Amerigo carried boxes with dresses and flowers, roses trailed after him on the pavement.

If he was good and quiet, Dulior shared her meals, allowing him to feed on prey more noble than a dog.

With time, as the months bled away, his mistress let him attend to Silvio.

“A lord needs a valet,” the she-daemon declared with a dismissive gesture, and threw Amerigo’s new uniform on the ground for him to pick up. “He frightens the servants with his silence. Teach him some of your charm, husband.”

EMERICK, 1791—1820

Emerick strolled around the garden, his eyes pausing now and then at the sundial.
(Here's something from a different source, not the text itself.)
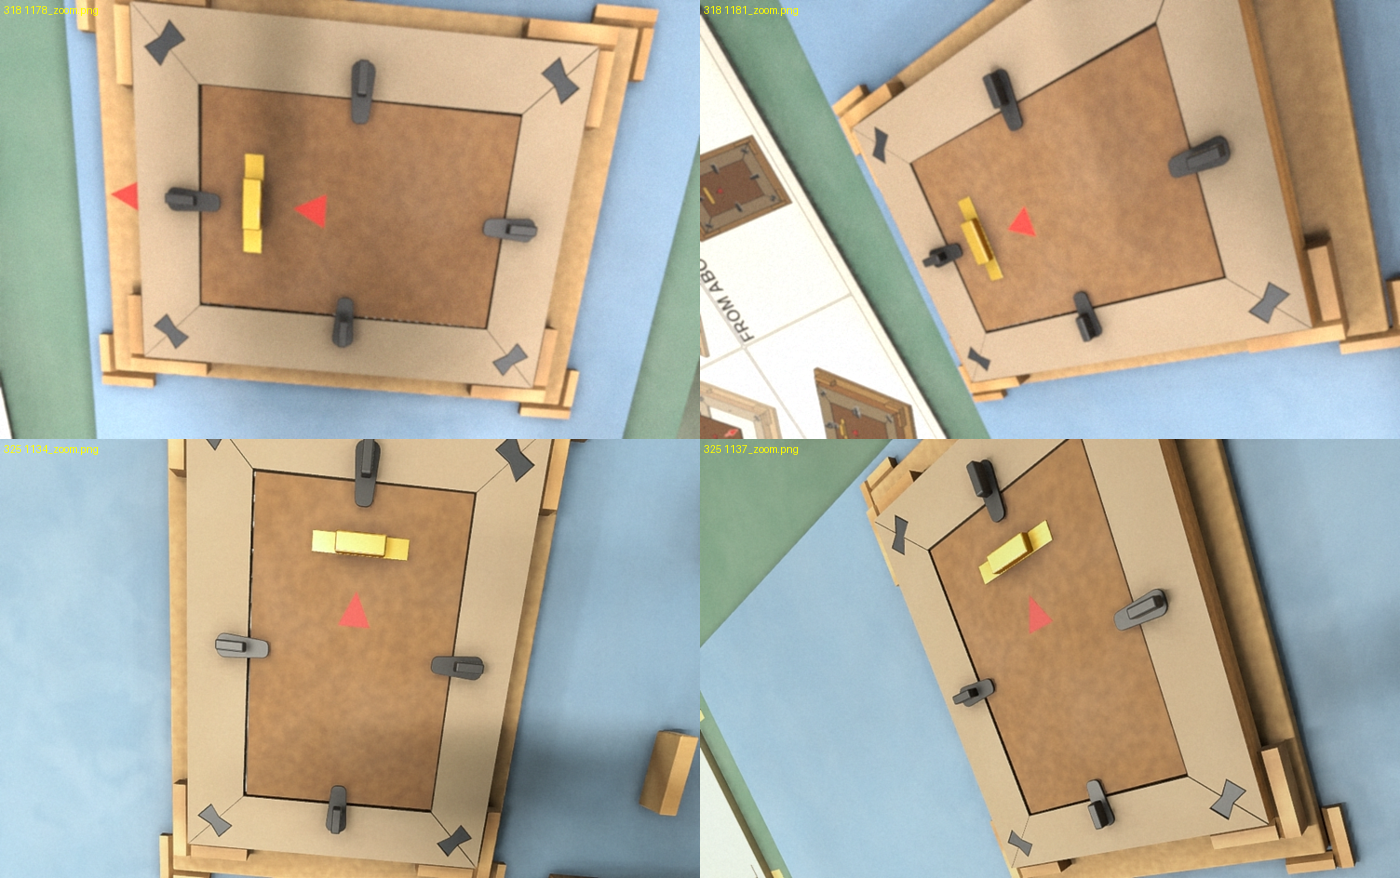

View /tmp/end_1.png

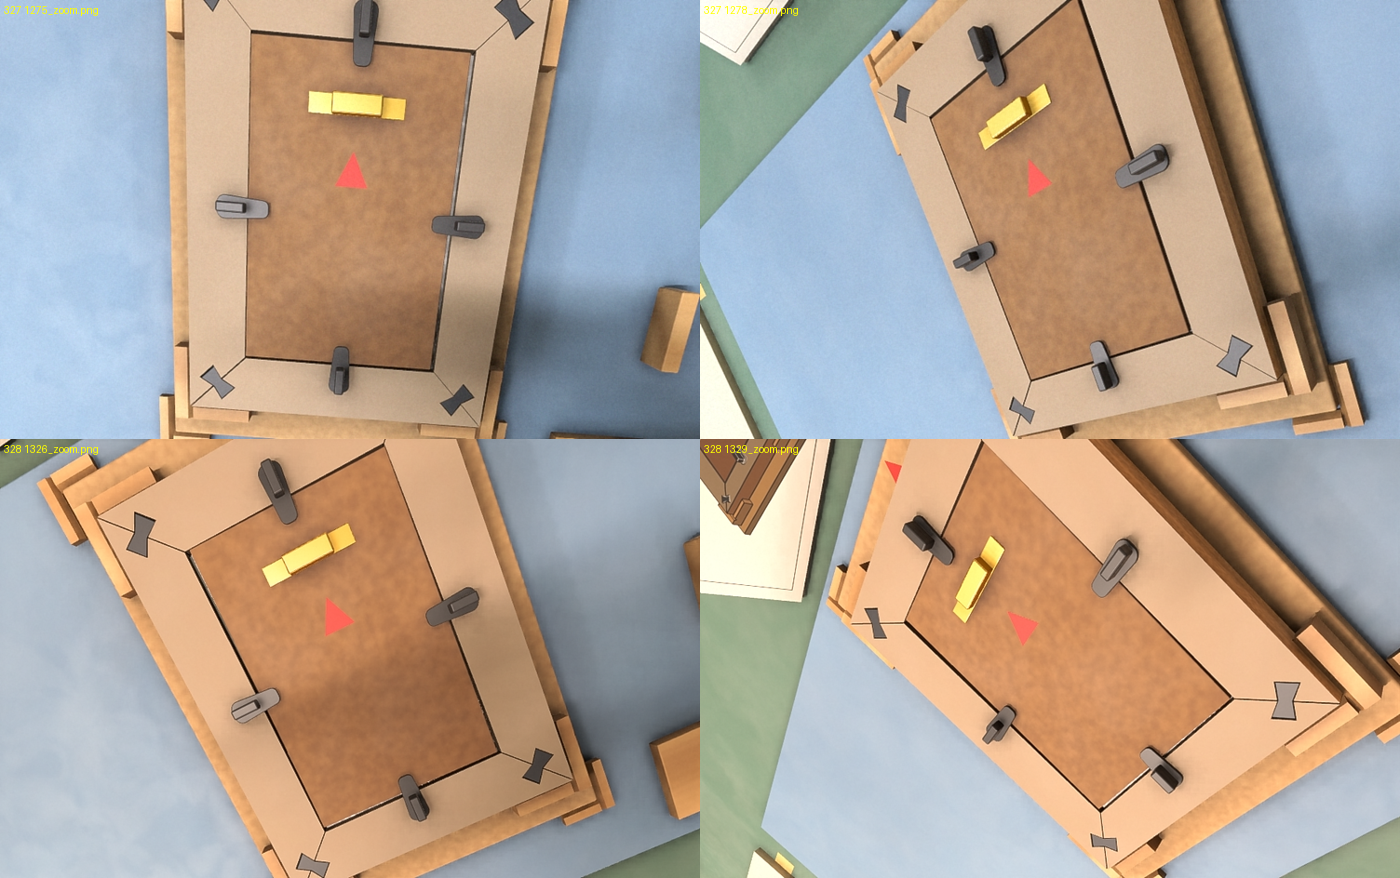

The sight made him almost giddy. What a silly thing to place as an ornament when they would never see it in the daylight.

Neither would they ever again feel the warmth of the sun on their skin.

The last time he had seen and felt the sun was when they crossed Europe so many centuries ago, off to do God’s work.

Back then, the skin on his forearms and face burned and withered, his muscles ached, belly empty of sustenance but overflowing with determination.

Fireflies flickered in the bushes and Emerick watched them, reminiscent.

There were little flower-beds scattered across the garden, the petals closed and hidden for the night.

Sometimes the gardener would cut and arrange bouquets in the dining room and library.

Emerick found lilacs, dayflowers, or large-flowered sparaxis set at his bedside—a gift by Silvio, the aroma clinging to the sheets and to his hair.

He liked the snapdragons best, running his fingers over their velvety mouths, dusted with pollen.